I would stop thinking about spans of control and simple up and down communication and management.

Rather, I would think about the real value-add of line-management and start to think about how you develop this as a muscle in your organization.

It will require different and new skills but it will be far more stimulating for people and I bet you’ll find a few stars in your organization you did not know you had.

The reality is that for this type of organization to emerge your leaders and managers need to be great communicators.

Make it part of the selection process - not in an old-fashioned way with a classic powerpoint! Rather, run a case a study and see how they embrace and understand the various channels and mechanisms available to them.

Train your managers and leaders to be good at it - ask yourself honestly how much time and effort have you really put into this. Are you thinking about this as a muscle that all leaders need to build and are you helping them build it?

Reward and recognize communication outcomes - great leaders build engagement. To me, this means that their teams have a real sense of ownership. They don’t just understand and agree but they own it.

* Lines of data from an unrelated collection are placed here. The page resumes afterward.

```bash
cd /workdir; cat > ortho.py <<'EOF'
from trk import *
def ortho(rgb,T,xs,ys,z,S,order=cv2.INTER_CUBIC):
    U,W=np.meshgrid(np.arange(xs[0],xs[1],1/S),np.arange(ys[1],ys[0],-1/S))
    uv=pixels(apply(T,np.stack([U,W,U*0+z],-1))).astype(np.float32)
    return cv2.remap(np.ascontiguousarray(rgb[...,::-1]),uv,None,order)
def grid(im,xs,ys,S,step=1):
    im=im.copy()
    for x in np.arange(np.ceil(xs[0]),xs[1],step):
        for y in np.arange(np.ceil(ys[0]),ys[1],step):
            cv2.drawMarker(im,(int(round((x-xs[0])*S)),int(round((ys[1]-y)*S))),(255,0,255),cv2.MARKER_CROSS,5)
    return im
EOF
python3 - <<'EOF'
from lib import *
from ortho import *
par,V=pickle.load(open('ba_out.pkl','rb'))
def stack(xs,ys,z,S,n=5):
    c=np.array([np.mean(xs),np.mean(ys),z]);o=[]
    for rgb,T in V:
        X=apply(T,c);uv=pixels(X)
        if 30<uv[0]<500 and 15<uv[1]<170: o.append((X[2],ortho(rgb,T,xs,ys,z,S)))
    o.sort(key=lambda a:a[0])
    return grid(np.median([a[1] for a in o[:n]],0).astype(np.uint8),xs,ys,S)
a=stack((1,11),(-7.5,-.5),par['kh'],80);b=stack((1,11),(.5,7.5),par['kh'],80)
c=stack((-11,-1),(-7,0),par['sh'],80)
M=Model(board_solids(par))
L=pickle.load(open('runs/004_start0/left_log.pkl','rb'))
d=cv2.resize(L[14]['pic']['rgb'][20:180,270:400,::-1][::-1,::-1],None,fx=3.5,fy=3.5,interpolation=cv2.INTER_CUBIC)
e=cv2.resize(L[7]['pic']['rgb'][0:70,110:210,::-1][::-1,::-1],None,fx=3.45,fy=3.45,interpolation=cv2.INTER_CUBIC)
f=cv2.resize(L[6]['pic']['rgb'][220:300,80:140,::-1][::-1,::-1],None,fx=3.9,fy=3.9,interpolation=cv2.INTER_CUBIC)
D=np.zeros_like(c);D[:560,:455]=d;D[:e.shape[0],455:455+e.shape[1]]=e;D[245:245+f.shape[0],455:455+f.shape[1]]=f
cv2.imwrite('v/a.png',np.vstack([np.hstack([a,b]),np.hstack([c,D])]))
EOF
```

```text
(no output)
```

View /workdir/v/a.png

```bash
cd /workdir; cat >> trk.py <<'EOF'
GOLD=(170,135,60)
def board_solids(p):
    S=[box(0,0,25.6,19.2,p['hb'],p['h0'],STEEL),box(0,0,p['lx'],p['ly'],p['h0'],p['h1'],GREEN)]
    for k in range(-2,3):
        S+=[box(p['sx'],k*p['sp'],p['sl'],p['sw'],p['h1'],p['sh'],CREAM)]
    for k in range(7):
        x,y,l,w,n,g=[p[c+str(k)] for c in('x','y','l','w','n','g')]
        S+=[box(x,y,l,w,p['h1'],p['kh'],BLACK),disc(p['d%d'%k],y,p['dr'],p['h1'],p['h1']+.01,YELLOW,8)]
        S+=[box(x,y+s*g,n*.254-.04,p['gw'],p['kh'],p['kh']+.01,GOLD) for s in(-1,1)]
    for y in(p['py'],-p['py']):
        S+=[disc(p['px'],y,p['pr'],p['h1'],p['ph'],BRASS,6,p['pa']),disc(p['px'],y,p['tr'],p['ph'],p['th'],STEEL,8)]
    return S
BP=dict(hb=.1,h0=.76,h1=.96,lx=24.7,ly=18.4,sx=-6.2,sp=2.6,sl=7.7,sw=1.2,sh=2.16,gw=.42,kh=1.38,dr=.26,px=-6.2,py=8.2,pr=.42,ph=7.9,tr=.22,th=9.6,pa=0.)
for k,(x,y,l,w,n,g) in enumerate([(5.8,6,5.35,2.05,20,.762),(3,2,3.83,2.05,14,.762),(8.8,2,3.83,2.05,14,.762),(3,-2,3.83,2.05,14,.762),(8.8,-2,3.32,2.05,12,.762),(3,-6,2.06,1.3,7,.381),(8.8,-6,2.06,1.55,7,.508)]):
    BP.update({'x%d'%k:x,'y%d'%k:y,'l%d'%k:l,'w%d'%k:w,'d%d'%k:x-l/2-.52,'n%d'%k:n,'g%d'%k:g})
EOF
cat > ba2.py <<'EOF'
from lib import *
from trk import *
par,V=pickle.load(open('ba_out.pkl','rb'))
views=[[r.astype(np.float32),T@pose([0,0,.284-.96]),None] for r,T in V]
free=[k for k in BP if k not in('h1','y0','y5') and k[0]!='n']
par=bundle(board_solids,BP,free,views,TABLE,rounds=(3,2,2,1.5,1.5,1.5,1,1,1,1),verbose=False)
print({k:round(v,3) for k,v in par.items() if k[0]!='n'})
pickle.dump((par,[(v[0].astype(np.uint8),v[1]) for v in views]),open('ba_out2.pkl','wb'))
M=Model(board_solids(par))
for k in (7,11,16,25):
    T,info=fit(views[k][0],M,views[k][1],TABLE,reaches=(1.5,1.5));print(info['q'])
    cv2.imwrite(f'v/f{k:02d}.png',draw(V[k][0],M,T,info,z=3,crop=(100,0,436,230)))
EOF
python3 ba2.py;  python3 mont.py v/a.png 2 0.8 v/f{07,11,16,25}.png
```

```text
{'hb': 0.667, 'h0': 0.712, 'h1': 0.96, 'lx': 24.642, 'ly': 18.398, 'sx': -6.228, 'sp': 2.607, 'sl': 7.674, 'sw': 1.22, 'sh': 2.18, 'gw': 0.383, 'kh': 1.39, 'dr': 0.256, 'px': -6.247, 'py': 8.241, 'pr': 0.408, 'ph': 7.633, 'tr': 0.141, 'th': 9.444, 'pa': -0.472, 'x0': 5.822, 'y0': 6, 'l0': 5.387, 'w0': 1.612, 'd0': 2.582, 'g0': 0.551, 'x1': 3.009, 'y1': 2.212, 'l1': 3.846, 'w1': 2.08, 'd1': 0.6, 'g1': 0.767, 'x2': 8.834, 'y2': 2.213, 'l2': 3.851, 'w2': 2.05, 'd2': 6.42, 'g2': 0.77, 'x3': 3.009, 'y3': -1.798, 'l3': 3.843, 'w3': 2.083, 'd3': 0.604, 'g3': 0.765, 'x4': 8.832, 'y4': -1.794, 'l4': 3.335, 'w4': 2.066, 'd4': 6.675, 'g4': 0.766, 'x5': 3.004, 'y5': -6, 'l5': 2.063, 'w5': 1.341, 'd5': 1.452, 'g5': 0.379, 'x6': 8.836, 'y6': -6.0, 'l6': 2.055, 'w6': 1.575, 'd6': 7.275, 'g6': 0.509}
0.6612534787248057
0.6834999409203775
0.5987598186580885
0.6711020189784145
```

But beyond ownership, they are prepared to identify with it. They are prepared to make it personal and put their name to it and proactively speak about it. Real engagement requires both ownership and identification.

I believe the best businesses will be those who are able to embrace the ever-changing workplace and engage with their colleagues in a modern digitized world.

Digital technology is a powerful enabler but a significant part of leadership is about being a great communicator. It’s the combination of the two that matters to your colleagues.